剛安排人處理事情,就聽見自己旁邊的帳篷裏兩個人吵鬧的聲音,眉頭一皺,就走了過去。

“葛老,那莊子可是我們耗費了十幾年的精力才建成的,便是如我們的家一樣的,那朝廷的人若是順利進了山穀,卻找不到我們的人,一氣之下燒了莊子可如何是好?我左右不過帶幾個兄弟過去,遠遠的看著,若是他們要動手,也好暗中加以阻止,雖然不能保證一定保住山莊,可是總算是盡了我們的一份心力啊!”說話的正是姓許的長老。

“許老,別以為我不知道你此舉的用意,不過就是想帶著兄弟們去為死去的兄弟報仇。

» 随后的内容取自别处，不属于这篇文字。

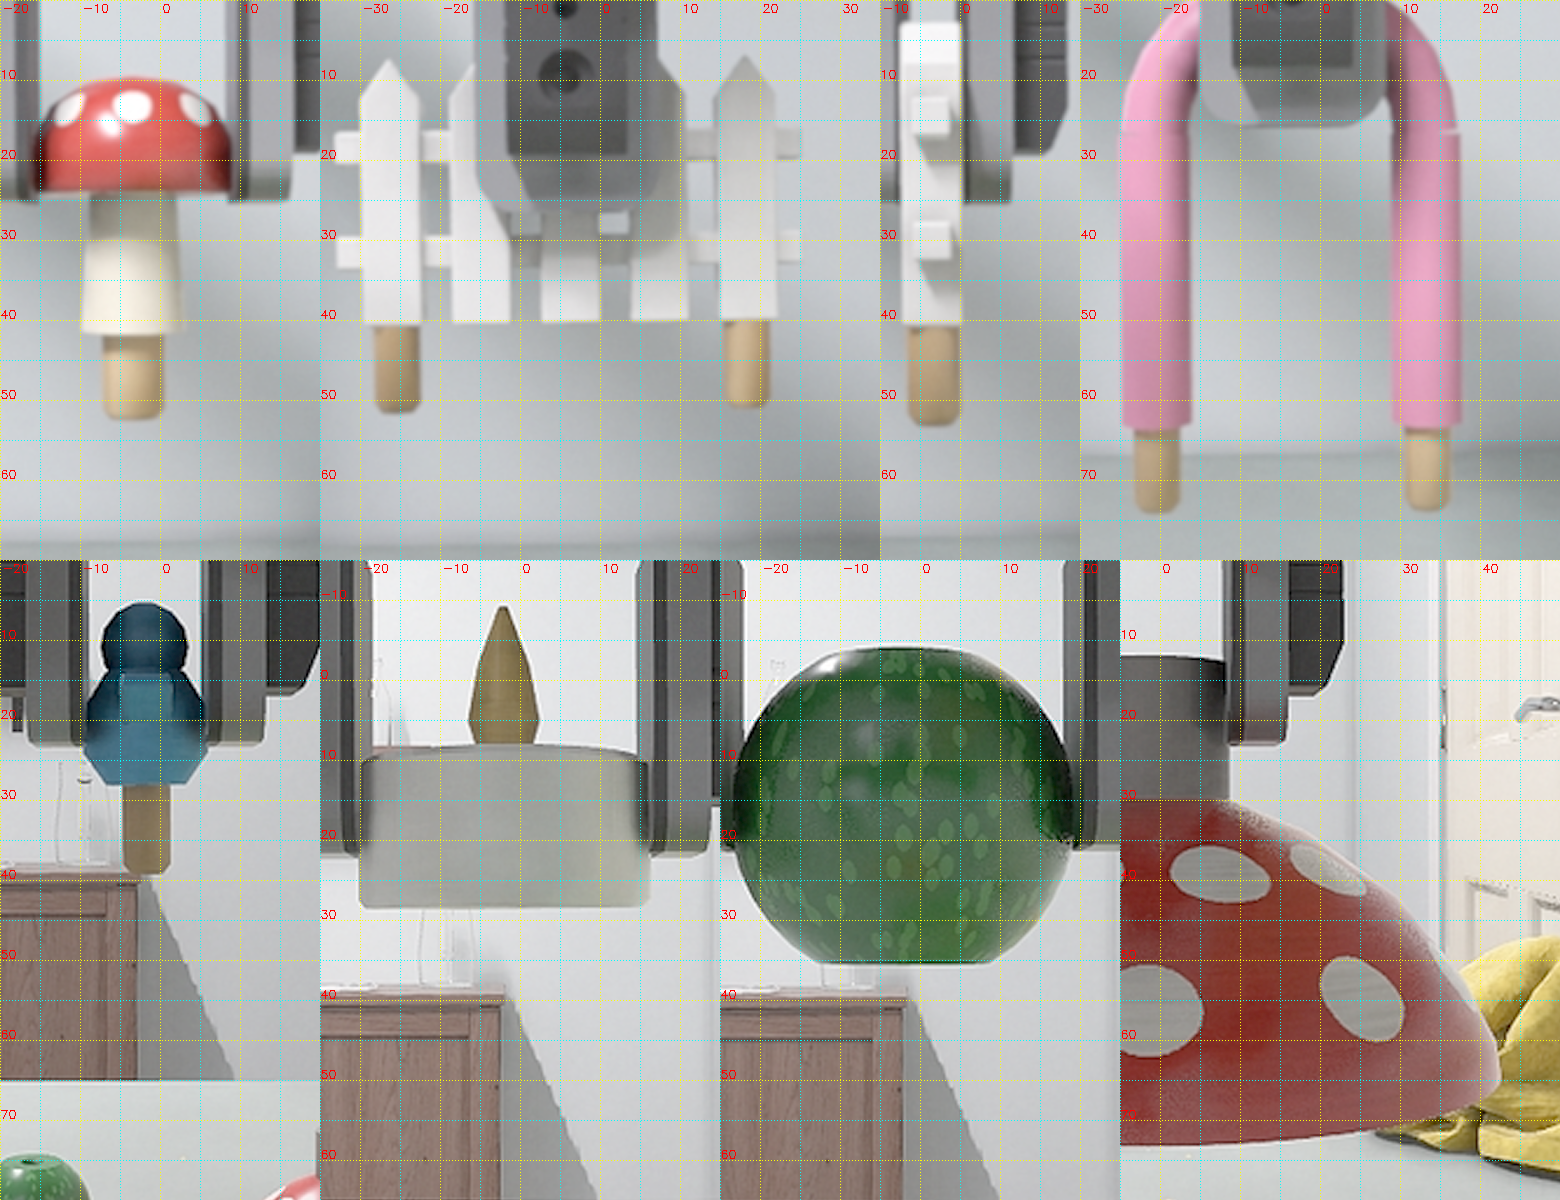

”葛老堅持不讓:“你也不想想,若是我們現在還有能力為弟兄們報仇,又何苦要遷移到這裏?大家連個飽飯都不能吃,便是睡覺也都隻能在冰涼的地上,我們這些男人倒也罷了,那些妻兒老小的,有好幾個都已經病了,我們好不容易才把遷徙的痕跡給破壞了,你倒好,偏上趕著要帶人出穀,不是給朝廷留下線索嗎?先不說朝廷的人會不會發現你們的行蹤,如果他們發現蛛絲馬跡,順藤摸瓜,再找到這裏來,那我們上上下下幾百人的性命還要不要?到時候有了三場兩短的,你負的起這個責任?”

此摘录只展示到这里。